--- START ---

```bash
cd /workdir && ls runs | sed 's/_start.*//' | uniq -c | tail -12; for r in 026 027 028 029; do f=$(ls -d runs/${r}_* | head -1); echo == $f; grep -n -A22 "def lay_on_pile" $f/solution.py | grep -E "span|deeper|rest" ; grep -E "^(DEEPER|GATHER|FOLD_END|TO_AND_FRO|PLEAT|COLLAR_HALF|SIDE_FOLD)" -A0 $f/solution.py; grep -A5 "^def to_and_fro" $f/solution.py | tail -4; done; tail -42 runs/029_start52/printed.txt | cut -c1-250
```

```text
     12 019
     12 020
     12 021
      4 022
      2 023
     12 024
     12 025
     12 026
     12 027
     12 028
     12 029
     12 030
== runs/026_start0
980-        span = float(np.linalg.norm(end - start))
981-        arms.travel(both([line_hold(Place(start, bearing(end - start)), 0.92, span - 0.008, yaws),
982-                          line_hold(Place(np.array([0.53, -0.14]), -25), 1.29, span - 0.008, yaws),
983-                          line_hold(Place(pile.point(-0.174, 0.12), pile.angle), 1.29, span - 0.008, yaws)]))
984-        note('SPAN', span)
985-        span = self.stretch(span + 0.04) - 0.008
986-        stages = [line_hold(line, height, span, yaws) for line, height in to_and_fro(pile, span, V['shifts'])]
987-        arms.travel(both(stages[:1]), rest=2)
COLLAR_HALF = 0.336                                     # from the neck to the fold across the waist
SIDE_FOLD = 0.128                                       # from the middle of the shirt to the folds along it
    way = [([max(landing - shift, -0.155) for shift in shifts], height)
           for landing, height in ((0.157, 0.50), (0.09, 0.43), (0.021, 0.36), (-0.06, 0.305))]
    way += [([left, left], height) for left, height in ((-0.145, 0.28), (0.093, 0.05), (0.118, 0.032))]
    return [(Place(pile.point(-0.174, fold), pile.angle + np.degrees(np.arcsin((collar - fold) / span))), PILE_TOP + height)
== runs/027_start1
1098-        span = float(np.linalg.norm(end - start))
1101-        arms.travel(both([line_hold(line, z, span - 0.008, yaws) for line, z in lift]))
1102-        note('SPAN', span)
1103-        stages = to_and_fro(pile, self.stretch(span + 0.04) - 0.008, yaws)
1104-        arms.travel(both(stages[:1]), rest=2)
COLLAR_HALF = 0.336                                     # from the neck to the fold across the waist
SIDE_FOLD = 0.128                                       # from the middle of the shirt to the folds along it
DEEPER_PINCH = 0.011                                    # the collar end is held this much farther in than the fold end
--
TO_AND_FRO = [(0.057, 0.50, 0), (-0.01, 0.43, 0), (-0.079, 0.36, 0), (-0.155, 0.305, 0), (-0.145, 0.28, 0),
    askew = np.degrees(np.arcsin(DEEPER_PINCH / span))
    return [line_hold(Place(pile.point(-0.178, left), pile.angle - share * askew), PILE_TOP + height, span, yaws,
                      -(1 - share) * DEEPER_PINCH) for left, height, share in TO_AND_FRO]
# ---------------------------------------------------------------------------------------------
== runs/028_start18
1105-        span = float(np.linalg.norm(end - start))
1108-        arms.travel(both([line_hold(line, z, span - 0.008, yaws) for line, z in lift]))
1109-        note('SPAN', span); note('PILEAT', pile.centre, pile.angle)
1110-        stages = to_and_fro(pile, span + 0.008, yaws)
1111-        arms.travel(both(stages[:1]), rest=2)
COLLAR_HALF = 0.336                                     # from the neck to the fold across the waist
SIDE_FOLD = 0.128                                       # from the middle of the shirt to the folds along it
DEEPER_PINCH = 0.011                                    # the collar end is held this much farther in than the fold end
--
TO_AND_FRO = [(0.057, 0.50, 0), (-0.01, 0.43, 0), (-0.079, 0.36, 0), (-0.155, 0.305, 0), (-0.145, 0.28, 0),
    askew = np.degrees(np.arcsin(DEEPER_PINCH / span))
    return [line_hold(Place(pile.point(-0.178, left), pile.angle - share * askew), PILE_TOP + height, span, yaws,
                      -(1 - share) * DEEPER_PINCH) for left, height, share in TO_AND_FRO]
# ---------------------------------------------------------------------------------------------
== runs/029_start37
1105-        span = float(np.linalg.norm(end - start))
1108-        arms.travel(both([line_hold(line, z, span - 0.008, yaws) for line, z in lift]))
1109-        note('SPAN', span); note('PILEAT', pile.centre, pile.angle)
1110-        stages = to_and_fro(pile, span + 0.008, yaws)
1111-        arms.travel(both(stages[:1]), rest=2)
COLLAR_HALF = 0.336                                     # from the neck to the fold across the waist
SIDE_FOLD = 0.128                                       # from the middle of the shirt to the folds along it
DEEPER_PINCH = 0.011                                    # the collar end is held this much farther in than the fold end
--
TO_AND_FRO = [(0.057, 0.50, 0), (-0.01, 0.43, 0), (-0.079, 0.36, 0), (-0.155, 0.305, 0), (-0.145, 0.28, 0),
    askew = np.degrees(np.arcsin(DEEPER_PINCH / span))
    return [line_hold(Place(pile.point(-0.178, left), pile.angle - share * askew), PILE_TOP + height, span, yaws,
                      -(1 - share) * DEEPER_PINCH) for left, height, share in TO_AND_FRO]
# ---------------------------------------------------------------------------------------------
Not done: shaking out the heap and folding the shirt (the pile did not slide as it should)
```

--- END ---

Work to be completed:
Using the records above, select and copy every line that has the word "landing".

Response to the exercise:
    way = [([max(landing - shift, -0.155) for shift in shifts], height)
           for landing, height in ((0.157, 0.50), (0.09, 0.43), (0.021, 0.36), (-0.06, 0.305))]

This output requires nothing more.